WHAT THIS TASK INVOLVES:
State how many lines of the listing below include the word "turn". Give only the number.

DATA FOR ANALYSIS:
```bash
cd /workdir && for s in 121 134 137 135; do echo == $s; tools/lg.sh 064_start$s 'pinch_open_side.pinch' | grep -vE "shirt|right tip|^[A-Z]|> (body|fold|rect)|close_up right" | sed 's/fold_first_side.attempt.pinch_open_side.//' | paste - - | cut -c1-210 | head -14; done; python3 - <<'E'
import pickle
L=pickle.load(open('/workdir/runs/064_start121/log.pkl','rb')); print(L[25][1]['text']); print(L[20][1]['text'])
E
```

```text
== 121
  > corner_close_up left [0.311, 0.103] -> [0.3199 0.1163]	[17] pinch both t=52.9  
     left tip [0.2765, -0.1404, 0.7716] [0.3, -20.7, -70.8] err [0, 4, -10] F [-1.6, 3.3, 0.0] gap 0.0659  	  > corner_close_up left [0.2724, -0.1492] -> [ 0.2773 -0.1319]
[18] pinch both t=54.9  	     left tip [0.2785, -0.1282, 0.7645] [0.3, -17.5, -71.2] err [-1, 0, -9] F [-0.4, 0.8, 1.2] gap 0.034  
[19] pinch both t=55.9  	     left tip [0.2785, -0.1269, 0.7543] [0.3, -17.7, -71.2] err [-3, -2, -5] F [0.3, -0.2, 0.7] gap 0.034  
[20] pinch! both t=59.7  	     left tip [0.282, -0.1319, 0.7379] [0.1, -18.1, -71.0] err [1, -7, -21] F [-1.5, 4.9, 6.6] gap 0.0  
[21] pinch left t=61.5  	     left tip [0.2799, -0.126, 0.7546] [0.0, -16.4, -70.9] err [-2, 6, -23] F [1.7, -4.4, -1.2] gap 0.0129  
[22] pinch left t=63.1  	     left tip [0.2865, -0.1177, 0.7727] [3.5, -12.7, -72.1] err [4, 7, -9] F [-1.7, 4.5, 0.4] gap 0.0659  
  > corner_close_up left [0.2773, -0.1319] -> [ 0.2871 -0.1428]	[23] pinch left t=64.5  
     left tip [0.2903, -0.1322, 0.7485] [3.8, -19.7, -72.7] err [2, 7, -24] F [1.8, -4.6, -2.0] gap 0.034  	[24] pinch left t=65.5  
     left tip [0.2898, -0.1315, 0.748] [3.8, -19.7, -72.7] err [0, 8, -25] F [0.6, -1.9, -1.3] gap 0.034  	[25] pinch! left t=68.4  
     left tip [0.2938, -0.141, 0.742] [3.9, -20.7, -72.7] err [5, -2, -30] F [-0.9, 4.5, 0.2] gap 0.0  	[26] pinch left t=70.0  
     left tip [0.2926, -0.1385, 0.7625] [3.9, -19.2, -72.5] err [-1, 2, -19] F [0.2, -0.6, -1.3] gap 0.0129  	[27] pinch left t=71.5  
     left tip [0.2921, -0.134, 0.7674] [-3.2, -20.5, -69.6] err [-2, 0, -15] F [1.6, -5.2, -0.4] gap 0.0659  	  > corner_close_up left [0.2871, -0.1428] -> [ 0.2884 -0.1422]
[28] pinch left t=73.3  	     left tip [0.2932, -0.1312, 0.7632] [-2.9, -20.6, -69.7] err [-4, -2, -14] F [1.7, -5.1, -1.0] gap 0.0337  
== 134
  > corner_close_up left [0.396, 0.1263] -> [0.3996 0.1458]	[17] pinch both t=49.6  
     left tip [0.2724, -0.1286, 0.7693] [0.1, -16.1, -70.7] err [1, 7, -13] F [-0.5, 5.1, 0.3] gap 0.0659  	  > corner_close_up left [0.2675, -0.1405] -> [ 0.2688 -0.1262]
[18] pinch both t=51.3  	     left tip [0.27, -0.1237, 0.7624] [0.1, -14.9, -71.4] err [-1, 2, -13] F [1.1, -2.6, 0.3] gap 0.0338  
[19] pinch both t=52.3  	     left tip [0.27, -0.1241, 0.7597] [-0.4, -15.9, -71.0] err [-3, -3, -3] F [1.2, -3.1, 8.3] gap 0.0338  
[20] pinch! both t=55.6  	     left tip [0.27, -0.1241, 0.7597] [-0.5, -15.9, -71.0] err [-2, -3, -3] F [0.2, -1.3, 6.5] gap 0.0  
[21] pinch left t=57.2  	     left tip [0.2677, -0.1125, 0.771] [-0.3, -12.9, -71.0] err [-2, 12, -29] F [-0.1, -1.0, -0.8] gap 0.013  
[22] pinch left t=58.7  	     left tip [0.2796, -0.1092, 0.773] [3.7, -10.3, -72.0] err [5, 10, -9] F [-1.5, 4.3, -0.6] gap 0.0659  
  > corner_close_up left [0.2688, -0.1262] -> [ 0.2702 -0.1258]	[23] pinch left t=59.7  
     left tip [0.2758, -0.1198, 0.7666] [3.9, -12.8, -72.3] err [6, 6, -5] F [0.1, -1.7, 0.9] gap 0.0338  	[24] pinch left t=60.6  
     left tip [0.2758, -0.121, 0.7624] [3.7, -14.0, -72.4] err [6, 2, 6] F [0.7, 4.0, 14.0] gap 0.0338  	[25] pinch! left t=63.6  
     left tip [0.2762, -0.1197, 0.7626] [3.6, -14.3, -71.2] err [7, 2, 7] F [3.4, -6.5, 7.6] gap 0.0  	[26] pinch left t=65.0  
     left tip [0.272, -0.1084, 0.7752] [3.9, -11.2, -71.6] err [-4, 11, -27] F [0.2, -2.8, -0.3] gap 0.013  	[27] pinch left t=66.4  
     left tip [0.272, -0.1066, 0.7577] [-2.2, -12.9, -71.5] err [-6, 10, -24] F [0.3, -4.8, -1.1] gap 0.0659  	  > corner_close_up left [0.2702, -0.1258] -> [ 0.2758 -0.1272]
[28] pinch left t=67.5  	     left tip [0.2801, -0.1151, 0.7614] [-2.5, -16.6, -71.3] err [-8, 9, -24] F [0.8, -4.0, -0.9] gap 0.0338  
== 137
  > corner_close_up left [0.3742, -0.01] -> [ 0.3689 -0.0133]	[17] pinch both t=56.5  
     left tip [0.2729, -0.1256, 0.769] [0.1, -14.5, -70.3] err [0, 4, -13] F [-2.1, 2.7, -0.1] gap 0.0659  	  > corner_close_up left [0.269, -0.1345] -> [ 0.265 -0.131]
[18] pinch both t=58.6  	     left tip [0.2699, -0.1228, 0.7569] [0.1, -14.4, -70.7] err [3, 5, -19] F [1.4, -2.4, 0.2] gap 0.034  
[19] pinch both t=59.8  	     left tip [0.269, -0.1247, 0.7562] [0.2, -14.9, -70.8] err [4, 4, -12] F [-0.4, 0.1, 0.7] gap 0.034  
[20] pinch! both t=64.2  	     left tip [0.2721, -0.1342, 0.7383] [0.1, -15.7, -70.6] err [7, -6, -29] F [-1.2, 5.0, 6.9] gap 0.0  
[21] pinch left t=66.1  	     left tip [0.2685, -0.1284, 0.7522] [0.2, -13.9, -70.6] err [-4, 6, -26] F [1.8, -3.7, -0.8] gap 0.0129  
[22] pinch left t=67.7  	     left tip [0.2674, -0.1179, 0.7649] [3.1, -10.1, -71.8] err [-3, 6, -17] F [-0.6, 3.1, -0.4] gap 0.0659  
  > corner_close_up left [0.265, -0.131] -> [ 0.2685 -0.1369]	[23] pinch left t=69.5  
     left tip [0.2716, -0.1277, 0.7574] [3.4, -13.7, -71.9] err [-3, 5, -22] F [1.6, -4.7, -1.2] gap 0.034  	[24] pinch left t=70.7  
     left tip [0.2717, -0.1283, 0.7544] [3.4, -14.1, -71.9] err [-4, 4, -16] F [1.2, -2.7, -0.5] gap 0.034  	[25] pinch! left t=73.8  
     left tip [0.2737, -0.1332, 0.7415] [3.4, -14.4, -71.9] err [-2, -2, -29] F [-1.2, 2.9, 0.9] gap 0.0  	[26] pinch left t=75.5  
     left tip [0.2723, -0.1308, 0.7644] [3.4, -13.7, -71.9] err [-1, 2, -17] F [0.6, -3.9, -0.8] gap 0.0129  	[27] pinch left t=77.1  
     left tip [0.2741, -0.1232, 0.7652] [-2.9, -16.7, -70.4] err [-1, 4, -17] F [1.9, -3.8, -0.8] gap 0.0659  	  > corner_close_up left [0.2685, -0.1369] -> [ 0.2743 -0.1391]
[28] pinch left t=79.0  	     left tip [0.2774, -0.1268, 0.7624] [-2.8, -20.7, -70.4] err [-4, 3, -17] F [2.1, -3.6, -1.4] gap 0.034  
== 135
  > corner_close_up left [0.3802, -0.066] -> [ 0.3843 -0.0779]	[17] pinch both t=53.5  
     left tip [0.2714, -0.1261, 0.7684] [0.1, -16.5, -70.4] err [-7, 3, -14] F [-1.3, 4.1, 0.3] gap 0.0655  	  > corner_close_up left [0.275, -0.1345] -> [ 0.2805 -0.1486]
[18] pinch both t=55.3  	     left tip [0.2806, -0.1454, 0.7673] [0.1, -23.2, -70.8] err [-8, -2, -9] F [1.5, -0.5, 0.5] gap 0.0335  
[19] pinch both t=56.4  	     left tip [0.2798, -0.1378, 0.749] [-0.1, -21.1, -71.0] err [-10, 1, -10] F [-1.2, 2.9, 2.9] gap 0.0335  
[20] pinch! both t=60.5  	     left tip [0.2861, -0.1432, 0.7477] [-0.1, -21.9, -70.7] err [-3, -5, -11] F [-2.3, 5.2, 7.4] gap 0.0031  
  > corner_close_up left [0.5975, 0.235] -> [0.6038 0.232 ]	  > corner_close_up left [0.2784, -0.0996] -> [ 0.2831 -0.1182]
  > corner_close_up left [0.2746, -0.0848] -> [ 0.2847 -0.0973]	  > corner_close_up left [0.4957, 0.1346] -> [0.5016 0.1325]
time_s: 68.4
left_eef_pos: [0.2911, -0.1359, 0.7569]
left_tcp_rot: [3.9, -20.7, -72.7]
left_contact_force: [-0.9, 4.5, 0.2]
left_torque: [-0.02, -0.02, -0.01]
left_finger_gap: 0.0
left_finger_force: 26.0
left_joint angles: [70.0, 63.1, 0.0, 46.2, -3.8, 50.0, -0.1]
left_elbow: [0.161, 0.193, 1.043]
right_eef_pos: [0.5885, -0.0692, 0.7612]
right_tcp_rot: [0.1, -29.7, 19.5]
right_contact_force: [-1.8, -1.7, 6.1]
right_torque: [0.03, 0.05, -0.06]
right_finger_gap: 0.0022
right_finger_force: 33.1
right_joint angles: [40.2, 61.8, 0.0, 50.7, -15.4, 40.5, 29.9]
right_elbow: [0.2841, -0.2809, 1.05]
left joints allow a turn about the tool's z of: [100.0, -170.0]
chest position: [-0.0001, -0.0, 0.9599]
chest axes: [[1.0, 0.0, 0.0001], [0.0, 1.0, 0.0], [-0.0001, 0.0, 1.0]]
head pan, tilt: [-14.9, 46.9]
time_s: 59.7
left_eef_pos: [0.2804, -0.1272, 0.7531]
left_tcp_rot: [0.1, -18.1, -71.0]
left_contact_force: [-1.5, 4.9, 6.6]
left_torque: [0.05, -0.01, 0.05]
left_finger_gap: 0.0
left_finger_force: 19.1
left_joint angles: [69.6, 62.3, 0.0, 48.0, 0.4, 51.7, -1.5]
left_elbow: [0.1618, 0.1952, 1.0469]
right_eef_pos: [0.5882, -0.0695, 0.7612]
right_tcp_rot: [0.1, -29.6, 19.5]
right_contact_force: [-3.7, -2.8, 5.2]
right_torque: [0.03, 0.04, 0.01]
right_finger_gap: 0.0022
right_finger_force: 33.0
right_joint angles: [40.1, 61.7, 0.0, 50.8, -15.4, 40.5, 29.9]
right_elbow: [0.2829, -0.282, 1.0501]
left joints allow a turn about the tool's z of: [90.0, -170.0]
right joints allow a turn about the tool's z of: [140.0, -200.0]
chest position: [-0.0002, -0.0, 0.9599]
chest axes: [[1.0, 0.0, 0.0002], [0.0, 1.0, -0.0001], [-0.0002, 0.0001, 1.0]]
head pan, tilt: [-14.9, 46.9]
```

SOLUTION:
3